Does grieving for Amy Winehouse distract from bigger tragedies?

The singer's death prompts a familiar Internet backlash. Here's why the critics are wrong

Topics: Media Criticism, Amy Winehouse,

Does grieving for Amy Winehouse distract from bigger tragedies?

Poor Amy Winehouse. Not only did the 27-year-old singer, who had a troubled history of drug and alcohol abuse, have the misfortune to die this weekend in London of yet undisclosed causes, she did so in the midst of an already jampacked cycle of terrible news. And everybody knows that a) people can only feel bad about one thing at a time, and that b) in what the U.K. Guardian helpfully refers to as the “hierarchy of death,” it’s wrong to care about a single individual when there are higher body counts elsewhere in the world. Let the sanctimony begin!

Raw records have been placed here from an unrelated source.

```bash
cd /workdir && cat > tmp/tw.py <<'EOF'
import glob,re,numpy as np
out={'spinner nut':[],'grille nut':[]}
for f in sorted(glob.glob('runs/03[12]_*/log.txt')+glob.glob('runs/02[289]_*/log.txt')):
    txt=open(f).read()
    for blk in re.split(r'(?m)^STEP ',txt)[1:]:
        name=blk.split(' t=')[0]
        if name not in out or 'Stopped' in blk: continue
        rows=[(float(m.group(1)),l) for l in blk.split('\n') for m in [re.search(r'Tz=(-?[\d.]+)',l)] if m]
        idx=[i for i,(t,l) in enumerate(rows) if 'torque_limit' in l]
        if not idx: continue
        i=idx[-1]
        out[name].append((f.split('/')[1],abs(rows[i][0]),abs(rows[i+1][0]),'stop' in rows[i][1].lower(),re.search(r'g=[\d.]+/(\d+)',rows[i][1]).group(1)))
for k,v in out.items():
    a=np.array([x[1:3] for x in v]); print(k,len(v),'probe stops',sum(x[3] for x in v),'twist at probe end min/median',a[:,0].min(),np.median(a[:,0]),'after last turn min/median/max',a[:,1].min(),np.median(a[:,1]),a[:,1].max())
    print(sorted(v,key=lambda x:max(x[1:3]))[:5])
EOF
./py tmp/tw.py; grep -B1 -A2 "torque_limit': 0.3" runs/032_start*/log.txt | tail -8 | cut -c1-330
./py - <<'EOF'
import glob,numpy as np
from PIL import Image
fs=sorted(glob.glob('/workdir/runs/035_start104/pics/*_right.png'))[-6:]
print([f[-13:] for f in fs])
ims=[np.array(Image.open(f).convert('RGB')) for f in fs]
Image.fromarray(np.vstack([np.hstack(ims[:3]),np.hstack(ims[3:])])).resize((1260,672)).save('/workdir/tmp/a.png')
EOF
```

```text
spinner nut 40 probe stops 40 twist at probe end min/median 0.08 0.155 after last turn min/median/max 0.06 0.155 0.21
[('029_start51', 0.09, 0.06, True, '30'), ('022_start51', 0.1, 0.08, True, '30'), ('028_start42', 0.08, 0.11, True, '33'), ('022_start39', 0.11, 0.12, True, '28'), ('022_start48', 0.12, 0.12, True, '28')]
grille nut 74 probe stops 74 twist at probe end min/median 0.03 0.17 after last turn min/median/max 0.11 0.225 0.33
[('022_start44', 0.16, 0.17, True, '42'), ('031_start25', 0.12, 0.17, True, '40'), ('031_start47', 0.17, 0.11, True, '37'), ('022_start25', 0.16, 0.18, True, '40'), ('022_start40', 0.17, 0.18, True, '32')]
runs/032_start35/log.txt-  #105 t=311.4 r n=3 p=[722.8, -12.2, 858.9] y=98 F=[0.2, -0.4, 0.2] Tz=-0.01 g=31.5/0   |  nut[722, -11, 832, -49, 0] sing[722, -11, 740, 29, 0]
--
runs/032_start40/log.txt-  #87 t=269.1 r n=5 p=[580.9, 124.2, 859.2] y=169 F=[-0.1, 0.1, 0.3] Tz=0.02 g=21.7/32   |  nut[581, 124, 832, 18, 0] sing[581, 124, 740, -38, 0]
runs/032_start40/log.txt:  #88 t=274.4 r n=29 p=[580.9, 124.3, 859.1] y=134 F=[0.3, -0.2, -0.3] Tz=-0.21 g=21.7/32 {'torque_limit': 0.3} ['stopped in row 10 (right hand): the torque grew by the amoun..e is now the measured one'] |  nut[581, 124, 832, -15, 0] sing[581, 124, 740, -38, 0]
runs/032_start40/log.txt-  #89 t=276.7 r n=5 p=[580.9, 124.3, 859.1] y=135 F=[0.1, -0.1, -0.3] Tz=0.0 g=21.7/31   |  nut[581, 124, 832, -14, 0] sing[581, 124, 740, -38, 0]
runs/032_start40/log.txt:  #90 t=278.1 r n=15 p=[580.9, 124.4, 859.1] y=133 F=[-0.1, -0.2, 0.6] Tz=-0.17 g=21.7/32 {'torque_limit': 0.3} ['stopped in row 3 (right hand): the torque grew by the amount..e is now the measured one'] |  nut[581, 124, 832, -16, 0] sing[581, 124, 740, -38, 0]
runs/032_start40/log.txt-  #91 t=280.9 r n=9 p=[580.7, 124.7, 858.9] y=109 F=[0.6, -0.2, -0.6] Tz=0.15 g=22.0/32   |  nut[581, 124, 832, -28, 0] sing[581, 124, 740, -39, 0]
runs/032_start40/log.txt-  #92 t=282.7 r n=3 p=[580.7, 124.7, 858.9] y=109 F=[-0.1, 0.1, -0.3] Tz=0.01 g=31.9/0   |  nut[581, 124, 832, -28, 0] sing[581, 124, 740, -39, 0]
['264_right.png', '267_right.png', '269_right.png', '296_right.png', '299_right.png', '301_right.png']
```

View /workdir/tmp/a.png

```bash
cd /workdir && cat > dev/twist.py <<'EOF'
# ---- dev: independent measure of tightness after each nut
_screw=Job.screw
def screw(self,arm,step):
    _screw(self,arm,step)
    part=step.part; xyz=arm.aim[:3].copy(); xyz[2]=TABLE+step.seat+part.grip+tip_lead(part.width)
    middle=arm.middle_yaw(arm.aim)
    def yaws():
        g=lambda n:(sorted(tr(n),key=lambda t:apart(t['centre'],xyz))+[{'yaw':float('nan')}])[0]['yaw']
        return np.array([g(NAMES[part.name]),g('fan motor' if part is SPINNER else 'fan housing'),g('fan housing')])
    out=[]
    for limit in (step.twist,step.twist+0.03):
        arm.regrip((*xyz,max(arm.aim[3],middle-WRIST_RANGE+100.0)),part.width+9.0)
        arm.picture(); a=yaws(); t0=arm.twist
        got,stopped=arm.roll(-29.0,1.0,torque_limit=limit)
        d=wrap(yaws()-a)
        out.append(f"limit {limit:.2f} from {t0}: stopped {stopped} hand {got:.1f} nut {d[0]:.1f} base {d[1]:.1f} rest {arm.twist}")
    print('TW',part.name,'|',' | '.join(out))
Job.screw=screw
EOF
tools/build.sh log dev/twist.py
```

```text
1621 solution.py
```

It seemed within minutes of the news of Winehouse’s untimely demise, the Internet was abuzz with outpourings of grief and chastisements of said grief. “Amy Winehouse: Sad but not nearly as sad as 4M starving Somalis who can still be helped” went a typical, much forwarded tweet that cropped up in my feed, along with phrases like “real problems,” “dead junkie,” and “What did anybody expect?” God forbid a young woman’s death not turn into an opportunity to announce to the world your cleverness in predicting it all, the unworthiness of someone who had the disease of addiction to merit sympathy, or your outrage because apparently you’ve been too engrossed in Somalia to give a toss.

It’s fair to say that the popular media — and those of us who follow it — are often guilty of disproportionate attention to sensational stories. And when that happens, there is the risk of giving less care to tougher, more nuanced but important events. Believe me, if Nancy Grace and Dr. Drew never say another goddamn word about anything or anyone, that will be just great in my book. It’s a fine line between newsworthiness and exploitation. And Winehouse’s long-standing battles with her demons were a matter of public record; her debacle last month in Belgrade, when she was booed offstage, certainly appears to have been an ominous sign of what was to come.

But it is outrageously insulting to presume that anyone’s response to a news story — whether it’s a celebrity death or a royal wedding — is somehow trivial because it doesn’t fall on the same place on your own personal worthiness scale. I see it all the time in Salon’s comments — how dare we run a story on a TV show when soldiers are dying in the Gulf? How could anyone care about an ad campaign when there’s been a massacre in Norway? I’m sorry, I guess some of us didn’t get the chart on how much attention and care and sorrow and concern we’re supposed to devote to each world event, or what a huge personal violation it is if a news story you don’t care about appears on the same page as one you do.

Different stories affect us all differently. And none of that, by the way, has squat to do with anyone’s ability to feel or care or give assistance in any particular realm. Plenty of people who couldn’t get their checkbooks out fast enough after the earthquakes in Haiti and Japan were still devastated over the death of Amy Winehouse. Why? Maybe because she was a luminous talent, and the loss of an artist always leaves a particular kind of hole in the world. Maybe because many of us who’ve had a heart broken in the last five years have had her whiskey voice as a late-night companion, and so she will forever be tied to the story of our own lives and loves. Or maybe because many of us, like recovering addict Russell Brand, know what it is to battle addiction or care for someone who does, and we can see so much familiar, painful history in Winehouse’s sad tale.

Popular culture is culture. It matters because it’s part of the soundtrack of our lives, the “where were you” memories that make our personal histories. It’s the stuff that we laugh to and dance to together, and cry to alone in our bedrooms. So when it is shaken up, it matters. If you’re too above it all to care, fine. But it doesn’t make you nobler than anyone else. And I strongly suspect it doesn’t mean you’ve been busy figuring out how to solve famine and political extremism while others were leaving flowers outside Amy Winehouse’s home.

If all you’ve been doing is reading a different column of the newspaper, spare us the lectures about who’s “wasting time” when that time isn’t yours. There is no “hierarchy of death.” And as I wrote when the news of Winehouse’s death first broke, if you believe being sad over the untimely loss of a singer means a person can’t care about Japan or Norway or Somalia, the imagination and compassion deficit are yours.